Anatomi Negara (Murray N Rothbard)
Penulis : Hengky Roboth
(Buku Anatomi Negara Murray N. Rothbard)
AKADEMOS - Dalam tulisan saya kali ini, saya akan membahas sebuah buku yang berjudul Anatomi Negara karya Murray N. Rothbar, buku ini memuat pemikiran-pemikiran Murray N. Rothbard mengenai Negara.
Murray Newton Rothbard, lahir di new york, amerika serikat, pada 2 maret 1926, dan meninggal pada 7 januari 1995. Rothbard banyak memberikan kontribusi pada perkembangan teori Anarko-Kapitalisme, Paleolibertarianisme, Revisionism Sejarah, Libertarianisme.
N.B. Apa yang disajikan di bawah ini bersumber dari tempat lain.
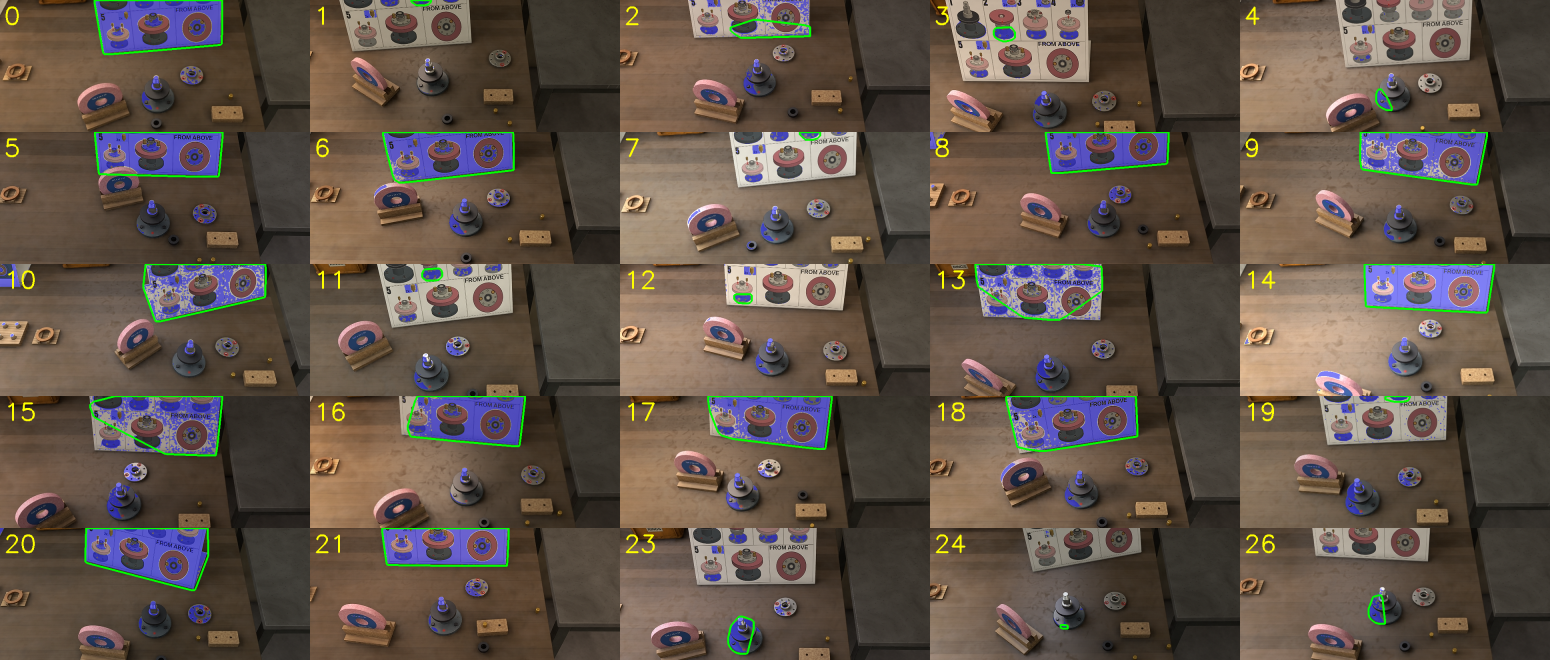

Dalam buku ini, Rothbard berusaha melihat Negara sebagai bentuk kebutuhan social manusia, sekaligus sebagai ancaman terhadap individu. Pemikiran yang diusung oleh Rothbard di kenal dengan sebutan anarko-kapitalisme (Anarco-Capitalism), yang mendasarkan tesisnya pada “watak dan hakikat manusia sebagaimana adanya”, bukan pada “bagaimana seharusnya watak dan hakikat manusia itu”.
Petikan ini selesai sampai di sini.